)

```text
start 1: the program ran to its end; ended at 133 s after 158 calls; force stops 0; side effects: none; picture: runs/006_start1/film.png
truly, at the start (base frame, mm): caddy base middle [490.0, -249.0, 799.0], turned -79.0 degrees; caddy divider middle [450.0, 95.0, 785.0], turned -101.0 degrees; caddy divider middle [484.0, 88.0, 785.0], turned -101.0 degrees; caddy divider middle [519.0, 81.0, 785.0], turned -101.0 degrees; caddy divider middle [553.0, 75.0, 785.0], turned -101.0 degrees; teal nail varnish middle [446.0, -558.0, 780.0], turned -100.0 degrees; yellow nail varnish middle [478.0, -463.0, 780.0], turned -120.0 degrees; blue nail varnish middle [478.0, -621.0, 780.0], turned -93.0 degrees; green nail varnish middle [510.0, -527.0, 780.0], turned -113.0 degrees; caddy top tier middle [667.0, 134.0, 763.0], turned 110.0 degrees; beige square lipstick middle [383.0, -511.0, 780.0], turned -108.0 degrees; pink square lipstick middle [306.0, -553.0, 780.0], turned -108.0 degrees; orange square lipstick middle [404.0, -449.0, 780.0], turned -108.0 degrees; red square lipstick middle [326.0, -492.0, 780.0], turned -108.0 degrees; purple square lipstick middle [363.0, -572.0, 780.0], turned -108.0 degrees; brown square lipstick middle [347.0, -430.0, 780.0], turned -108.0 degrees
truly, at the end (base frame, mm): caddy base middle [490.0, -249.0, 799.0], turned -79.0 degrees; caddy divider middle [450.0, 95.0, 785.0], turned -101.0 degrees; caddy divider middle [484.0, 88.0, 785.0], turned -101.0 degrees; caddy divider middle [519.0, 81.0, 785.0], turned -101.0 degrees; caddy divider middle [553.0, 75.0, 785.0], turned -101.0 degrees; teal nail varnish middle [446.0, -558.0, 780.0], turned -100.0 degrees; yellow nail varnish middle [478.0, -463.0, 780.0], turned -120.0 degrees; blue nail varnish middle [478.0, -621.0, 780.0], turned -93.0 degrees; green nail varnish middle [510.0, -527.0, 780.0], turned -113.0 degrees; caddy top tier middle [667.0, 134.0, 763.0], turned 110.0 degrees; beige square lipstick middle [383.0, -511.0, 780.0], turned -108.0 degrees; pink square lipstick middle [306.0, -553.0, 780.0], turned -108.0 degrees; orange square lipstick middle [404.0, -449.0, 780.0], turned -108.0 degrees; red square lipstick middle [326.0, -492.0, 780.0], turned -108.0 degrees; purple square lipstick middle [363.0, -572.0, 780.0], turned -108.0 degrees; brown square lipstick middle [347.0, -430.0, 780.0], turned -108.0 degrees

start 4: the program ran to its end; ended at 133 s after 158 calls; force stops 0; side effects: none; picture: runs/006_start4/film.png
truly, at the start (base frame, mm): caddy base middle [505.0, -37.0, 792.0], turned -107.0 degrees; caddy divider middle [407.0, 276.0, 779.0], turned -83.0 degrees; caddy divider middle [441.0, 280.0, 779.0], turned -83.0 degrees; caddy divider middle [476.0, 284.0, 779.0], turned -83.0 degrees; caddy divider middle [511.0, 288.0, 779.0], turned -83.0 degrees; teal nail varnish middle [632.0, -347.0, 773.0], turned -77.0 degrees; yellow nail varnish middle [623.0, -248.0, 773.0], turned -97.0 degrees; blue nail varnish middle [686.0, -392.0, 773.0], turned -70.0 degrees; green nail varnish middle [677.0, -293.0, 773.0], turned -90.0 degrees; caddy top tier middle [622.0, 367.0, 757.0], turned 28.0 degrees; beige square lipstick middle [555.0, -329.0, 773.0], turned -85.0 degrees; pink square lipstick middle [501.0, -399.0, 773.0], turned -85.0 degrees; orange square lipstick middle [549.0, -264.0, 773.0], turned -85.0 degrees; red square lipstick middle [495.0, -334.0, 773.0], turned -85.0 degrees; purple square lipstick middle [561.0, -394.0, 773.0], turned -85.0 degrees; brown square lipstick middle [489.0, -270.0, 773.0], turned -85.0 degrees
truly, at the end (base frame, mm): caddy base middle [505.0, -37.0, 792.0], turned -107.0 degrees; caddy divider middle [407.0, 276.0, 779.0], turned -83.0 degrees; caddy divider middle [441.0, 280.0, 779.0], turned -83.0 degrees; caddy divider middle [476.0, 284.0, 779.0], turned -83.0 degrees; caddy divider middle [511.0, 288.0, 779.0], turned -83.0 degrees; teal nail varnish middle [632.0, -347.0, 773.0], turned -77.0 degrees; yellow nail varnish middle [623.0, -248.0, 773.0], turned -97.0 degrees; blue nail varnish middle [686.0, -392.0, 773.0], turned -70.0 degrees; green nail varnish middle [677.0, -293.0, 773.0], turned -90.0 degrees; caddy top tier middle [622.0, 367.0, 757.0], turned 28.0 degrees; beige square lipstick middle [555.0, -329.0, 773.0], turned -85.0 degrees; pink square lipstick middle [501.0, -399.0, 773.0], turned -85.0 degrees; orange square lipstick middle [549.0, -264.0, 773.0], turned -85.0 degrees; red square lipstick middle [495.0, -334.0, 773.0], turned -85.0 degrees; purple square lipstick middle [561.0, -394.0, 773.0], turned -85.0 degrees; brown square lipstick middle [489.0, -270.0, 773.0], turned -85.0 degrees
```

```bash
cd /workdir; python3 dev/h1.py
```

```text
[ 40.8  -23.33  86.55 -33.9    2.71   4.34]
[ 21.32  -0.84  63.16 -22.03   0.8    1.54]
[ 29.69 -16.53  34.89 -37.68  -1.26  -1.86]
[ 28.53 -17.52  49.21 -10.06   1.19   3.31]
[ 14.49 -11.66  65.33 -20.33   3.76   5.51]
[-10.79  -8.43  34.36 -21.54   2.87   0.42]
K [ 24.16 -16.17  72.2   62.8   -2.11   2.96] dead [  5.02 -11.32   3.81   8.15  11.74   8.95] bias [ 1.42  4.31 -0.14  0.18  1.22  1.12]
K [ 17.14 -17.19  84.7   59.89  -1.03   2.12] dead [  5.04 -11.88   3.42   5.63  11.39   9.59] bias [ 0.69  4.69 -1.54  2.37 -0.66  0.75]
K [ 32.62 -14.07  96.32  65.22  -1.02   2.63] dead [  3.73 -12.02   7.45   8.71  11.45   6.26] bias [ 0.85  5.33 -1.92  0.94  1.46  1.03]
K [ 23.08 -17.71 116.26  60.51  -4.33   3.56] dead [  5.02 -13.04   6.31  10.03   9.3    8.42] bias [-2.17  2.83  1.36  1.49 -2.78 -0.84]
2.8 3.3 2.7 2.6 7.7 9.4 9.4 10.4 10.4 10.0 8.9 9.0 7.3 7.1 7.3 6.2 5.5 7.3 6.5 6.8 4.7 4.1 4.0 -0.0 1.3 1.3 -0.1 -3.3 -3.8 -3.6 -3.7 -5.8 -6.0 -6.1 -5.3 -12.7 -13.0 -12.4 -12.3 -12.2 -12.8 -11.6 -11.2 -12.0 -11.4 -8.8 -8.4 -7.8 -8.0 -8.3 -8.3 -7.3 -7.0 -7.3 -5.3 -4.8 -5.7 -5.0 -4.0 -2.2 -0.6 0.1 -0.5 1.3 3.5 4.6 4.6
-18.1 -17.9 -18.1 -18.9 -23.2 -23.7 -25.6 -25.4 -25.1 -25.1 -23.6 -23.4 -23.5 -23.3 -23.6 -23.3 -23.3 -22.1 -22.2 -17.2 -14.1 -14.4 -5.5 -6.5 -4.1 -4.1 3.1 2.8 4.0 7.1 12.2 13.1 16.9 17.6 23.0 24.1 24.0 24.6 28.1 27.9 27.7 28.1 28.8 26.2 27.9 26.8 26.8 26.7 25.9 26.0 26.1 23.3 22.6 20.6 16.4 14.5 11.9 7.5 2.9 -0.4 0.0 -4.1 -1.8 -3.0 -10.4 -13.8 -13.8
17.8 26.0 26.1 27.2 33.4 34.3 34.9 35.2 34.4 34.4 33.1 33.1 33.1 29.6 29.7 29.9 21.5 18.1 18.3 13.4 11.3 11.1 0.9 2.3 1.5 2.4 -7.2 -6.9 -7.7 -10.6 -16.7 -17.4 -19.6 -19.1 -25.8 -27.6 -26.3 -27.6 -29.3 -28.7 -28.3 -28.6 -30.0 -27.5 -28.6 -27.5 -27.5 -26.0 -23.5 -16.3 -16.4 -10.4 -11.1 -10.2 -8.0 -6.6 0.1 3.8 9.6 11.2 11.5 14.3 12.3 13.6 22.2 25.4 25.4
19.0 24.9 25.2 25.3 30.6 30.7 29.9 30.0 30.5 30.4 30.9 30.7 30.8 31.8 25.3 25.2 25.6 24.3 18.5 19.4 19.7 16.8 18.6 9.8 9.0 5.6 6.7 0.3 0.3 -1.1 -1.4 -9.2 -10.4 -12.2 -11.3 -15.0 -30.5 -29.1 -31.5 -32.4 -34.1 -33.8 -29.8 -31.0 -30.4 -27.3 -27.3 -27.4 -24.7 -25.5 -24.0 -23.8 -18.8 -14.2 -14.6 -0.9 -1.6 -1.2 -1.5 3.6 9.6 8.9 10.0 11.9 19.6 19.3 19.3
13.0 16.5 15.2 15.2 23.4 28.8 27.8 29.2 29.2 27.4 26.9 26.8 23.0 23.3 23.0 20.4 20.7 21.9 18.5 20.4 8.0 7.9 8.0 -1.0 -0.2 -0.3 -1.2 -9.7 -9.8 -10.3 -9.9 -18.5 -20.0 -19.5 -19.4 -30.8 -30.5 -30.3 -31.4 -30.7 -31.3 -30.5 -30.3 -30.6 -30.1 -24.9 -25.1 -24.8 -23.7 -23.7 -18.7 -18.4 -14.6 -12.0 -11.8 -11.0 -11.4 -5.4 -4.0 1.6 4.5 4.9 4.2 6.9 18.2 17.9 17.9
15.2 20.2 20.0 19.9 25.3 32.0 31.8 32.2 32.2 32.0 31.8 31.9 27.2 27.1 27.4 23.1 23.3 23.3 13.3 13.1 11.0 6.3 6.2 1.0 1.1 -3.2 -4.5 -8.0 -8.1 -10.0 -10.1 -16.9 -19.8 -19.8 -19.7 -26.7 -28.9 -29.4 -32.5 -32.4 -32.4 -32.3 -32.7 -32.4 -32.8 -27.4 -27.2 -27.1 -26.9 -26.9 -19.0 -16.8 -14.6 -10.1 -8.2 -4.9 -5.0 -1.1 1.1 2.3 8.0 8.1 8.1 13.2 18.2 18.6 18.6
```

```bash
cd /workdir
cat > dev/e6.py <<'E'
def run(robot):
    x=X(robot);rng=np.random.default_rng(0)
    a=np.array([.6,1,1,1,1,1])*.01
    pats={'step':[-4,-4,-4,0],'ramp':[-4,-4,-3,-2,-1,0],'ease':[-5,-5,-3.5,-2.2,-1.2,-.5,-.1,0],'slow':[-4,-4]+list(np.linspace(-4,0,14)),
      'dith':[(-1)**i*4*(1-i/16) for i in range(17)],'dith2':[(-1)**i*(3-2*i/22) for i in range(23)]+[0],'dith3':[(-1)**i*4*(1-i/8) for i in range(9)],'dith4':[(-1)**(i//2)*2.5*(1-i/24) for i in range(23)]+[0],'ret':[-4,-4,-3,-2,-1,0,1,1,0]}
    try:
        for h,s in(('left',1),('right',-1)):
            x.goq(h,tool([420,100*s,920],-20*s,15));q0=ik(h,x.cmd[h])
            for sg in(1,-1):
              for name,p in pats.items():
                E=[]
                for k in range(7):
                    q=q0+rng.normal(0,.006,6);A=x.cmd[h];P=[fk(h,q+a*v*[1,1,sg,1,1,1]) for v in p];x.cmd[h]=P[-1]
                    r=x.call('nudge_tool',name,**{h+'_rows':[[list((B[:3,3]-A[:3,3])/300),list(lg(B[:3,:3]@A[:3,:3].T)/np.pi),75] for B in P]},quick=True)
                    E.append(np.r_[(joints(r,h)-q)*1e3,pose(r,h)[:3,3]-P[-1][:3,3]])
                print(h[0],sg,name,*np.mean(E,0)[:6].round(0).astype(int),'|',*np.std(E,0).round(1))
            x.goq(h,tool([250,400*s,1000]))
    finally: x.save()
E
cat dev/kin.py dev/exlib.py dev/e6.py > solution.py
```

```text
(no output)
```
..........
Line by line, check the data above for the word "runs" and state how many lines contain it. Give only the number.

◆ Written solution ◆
2